Lançado no início de agosto, o novo romance da paulistana Timerman já vendeu seis mil exemplares. O lançamento presencial em Belo Horizonte será na próxima quinta-feira, 14 de setembro, às 19h, na Livraria da Rua (Rua Antônio de Albuquerque, 913). A rodada de autógrafos vai ser precedida de um bate-papo entre a autora e o escritor, ensaísta e tradutor Jacques Fux, autor de “Herança” (Maralto), entre outras temáticas que abordam a ancestralidade.
 
Leia, a seguir, a entrevista de Natalia Timerman ao Pensar do Estado de Minas.

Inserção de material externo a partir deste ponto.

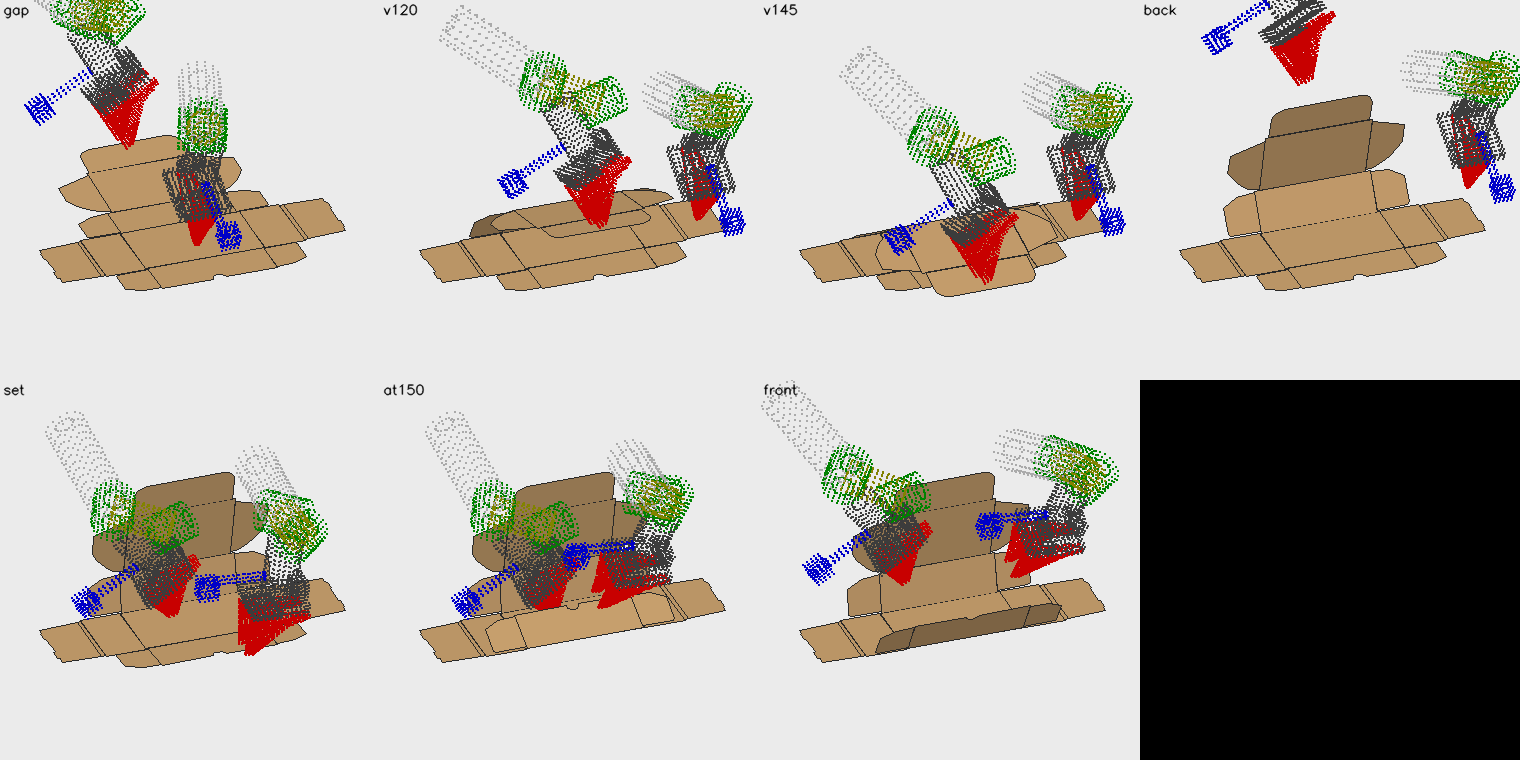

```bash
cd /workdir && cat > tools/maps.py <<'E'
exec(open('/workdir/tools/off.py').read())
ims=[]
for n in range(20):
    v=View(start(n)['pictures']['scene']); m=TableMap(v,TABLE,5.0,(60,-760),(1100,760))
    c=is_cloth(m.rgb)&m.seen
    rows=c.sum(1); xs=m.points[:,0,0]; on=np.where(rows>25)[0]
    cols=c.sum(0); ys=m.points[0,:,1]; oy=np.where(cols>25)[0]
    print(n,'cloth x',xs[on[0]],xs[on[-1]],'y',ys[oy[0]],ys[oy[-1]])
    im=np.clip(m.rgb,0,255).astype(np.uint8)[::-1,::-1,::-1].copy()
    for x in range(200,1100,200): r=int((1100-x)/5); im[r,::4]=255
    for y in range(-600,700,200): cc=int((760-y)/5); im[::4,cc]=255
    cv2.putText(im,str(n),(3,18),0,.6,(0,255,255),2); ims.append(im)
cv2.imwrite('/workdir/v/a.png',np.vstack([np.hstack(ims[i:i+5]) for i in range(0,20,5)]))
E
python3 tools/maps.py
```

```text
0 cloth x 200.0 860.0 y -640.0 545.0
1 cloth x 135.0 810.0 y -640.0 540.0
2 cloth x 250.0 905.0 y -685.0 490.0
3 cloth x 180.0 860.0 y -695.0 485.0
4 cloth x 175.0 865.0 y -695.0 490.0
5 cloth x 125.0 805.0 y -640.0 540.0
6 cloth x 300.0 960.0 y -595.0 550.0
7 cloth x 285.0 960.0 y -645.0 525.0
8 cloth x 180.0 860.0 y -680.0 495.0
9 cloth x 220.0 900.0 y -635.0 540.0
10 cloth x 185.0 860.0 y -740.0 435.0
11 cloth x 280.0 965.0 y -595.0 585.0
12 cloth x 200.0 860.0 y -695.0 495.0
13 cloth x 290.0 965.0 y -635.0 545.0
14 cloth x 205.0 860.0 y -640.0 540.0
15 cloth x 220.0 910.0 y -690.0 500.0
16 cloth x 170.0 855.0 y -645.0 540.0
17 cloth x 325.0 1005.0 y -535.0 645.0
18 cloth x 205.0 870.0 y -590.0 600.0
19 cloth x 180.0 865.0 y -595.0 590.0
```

Como foi transformar o luto em letras? Em que momento surgiu a ideia do livro?
 
A ideia do livro surgiu enquanto eu tomava banho, que é um momento, pra mim, em que as ideias fluem. E me veio o ímpeto de ligar para o médico de cuidados paliativos do meu pai (que morreu em 2019), com quem eu falava com muita frequência naqueles últimos tempos.
 
Eu pensei: que sentimento estranho, o paciente não existe mais. Então percebi que aí havia a semente de uma história. E justamente o segundo parágrafo do livro já descreve essa vontade de falar com o médico de cuidados paliativos do meu pai. Não havia mais nada a fazer depois da morte dele, mas o que eu poderia fazer era escrever.
 
 
É assim que eu lido com as coisas que acontecem comigo. Eu não escrevo para elaborar, não há uma intenção terapêutica para a minha escrita, escrevi porque precisava escrever. E a partir dessa porta de entrada, esse encontro hipotético com o médico, eu organizei toda a estrutura de uma história que na maior parte havia acontecido comigo. Mas como eu ia colocar isso dentro de um livro? Foi aí que entrou a parte ficcional, para sustentar a verdade da história que eu tinha vivido.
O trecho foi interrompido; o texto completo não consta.